Aventurando-se pelo mundo, ela conhece Dhuoda (gente, desculpa se os nomes são outros na versão traduzida, ok?), uma bruxa que não é bruxa mas sim, antes de tudo, uma mulher de razão e conhecimento, a bruxaria da época (deixa só eles saberem que ser bruxa hoje é ser gordinha de batom preto, cabelo bom e escutar Tristania). Juntas, as duas vão, aos poucos, arrebanhando um exército de desajustados, ou melhor, de desqualificados para a época. Anão, gente com síndrome de down, enfim, tudo com o que o Todd Solondz poderia fazer uma piada só está ali, é a sua trupe.

A História do Rei Transparente é, antes de tudo, um romance sobre a intolerância e sobre a inadequação ao mundo — algo que todos nós (não todos, só os que têm juízo) já experimentamos uma vez ou outra. Sabe aquelas merdas que falam sobre os clássicos da literatura que é um livro que, embora se passe em outra época, é atual e blá blá blá whiskas sachê? Mentira, amigo. Tô lendo Anna Kariênina e nunca aquilo ali vai ser algo atual depois dos anos 60. Tá ali um livro que cheira a museu, rapaziada (tá certo, alguns podem ser de fato atuaizassos, mas a grande maioria vai só na aba dessa mesma justificativa que, acredite, não se encaixa em todos os clássicos). Esse livro sim é atual. Tá certo, foi escrito em 2005, mas é atual na alegoria de algo antigo que se faz atual (Ah, não vem não, que você entendeu). Por isso, é um clássico da literatura. Como que eu sei? Tá com a tag “clássico da literatura”. Tá ali, pode ver, é clássico sim.

E que personagens memoráveis, amigos. Que narrativa fluída (mesmo em erpaniol), que sagas emocionantes, que história cativante. Fico boladão como a galera não tá tão ligada nesse livro quanto deveria estar. Candidato a ser livro favorito de muita gente. Quero ver engolir o choro lendo esse livro, quero ver! Quem não leu tem que ler e quem já leu tá ligado na missão. Ó, tô recomendando, hein? Não é todo dia que eu recomendo livro aqui, só limito-me a comentá-los, mas tô recomendando esse.

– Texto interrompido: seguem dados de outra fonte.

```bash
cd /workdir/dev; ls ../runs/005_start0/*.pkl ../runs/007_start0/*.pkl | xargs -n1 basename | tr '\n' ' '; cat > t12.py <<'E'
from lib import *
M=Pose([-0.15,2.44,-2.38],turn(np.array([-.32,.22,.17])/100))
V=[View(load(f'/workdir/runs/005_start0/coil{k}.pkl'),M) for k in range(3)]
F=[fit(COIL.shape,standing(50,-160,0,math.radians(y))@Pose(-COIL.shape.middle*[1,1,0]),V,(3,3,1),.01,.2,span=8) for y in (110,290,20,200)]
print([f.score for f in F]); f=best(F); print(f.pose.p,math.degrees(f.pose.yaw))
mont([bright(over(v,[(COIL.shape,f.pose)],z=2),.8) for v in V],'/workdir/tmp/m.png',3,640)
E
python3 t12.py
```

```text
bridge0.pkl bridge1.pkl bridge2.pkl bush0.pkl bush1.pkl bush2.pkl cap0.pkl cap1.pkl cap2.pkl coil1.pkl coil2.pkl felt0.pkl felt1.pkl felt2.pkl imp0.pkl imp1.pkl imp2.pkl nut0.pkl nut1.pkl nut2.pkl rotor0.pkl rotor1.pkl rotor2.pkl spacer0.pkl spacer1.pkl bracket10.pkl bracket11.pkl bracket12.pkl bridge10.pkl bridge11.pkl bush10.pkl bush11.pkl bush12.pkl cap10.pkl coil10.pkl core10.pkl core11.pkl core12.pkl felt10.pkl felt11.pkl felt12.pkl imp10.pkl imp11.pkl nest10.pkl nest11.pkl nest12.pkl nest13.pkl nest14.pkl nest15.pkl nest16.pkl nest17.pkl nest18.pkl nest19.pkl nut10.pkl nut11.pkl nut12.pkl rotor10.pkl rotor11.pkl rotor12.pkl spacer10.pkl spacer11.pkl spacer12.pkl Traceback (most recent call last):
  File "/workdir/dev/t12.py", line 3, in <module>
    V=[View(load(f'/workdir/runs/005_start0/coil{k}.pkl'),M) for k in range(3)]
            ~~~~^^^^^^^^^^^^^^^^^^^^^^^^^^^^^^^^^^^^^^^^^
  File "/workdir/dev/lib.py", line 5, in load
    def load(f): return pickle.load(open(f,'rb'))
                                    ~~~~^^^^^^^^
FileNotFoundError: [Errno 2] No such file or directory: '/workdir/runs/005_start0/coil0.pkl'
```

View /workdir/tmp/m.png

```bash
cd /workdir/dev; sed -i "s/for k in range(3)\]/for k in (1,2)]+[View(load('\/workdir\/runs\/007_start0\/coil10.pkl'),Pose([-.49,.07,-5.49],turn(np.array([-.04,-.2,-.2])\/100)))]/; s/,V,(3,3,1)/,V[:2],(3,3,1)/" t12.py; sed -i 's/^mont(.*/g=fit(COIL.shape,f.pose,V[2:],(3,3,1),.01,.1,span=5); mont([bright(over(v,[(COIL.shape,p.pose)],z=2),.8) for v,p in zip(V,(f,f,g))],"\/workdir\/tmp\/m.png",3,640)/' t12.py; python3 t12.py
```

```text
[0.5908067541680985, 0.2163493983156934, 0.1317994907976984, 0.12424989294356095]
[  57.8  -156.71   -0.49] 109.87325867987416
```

Boa notícia pra quem gosta de erpaniol: Dá pra achar esse livro no original, numa belíssima edição da Alfaguara. Talvez na Fnac. Senão, o jeito é ler a versão em português, da Ediouro, numa edição bonita também, mas não tão bonita quanto essa da Alfaguara. Por isso, as duas editoras levam as tags de hoje. No começo do livro ainda tem, como é peculiar dos livros medievais, um mapinha, inclusive com a suposta indicação da ilha de Avalon. Isso, aquela mesma que aparece na revista dos famosos… Animal!

Ah, e o que é a História do Rei Transparente? Por que esse livro tem esse título? Eu é que não vou contar, tenho amor à vida.

Comentário final: 574 páginas pólen soft. Sabe aquela cena do extintor de incêndio em Irreversível? Dá pra trocar o extintor por esse livro.